AT 9.20pm on Friday, sitting in their Tognolini-Baldwin Rd home, the Hicks family saw an update on the Banana Shire Council Disaster Management Information Facebook page.
"URGENT: Tognolini-Baldwin Rd residents are to self-evacuate," the message said.
Mrs Hicks is furious and says SunWater, the company that operates the dam, mismanaged the situation.
"(SunWater) should have done a slow release the day before. That cyclone warning was out for at least 48 hours prior to cyclonic conditions hitting our town," she said.
She said the whole town was angry, and said she believed the company should have learnt from the floods in 2013.
"SunWater let this happen to our town," she said.
"I hold SunWater accountable and it's about time they took ownership."

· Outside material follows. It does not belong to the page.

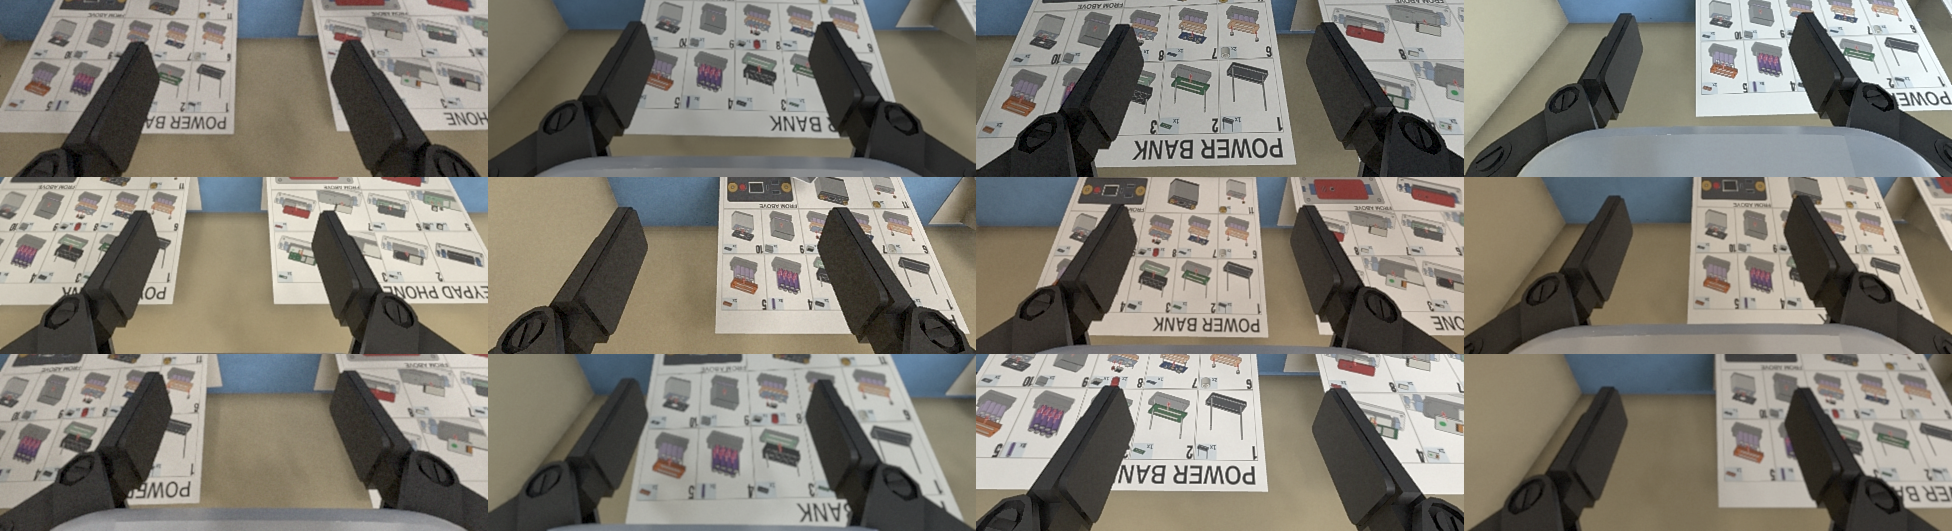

In a media statement, SunWater confirmed they had followed the legislated emergency action plan.
"The gates released water in automatic mode as it was not possible to commence manual releases on account of the dangerous cyclonic conditions being experienced on site," the statement read.
"The rainfall event upstream of Callide Dam that occurred as part of Tropical Cyclone Marcia is unprecedented with preliminary hydrologic estimates identifying it as a one in 10,000 year event."
Biloela police Senior Sergeant Nick Paton said yesterday that many Jambin residents were still unable to return to their homes.
Power and telecommunication lines were also not working with many residents uncontactable.
Banana Shire Mayor Ron Carige said after the 2013 floods, he had been guaranteed phone services wouldn't be lost again.
"From my point of view, this is totally and utterly disgusting that this is happening again," Cr Carige said.
"The biggest issue we have at the moment is communication."
Cr Carige said a Telstra tower at Thangool had had a flat battery, which needed charging with a generator.
"This is disgusting that this is happening in this day and age," he said.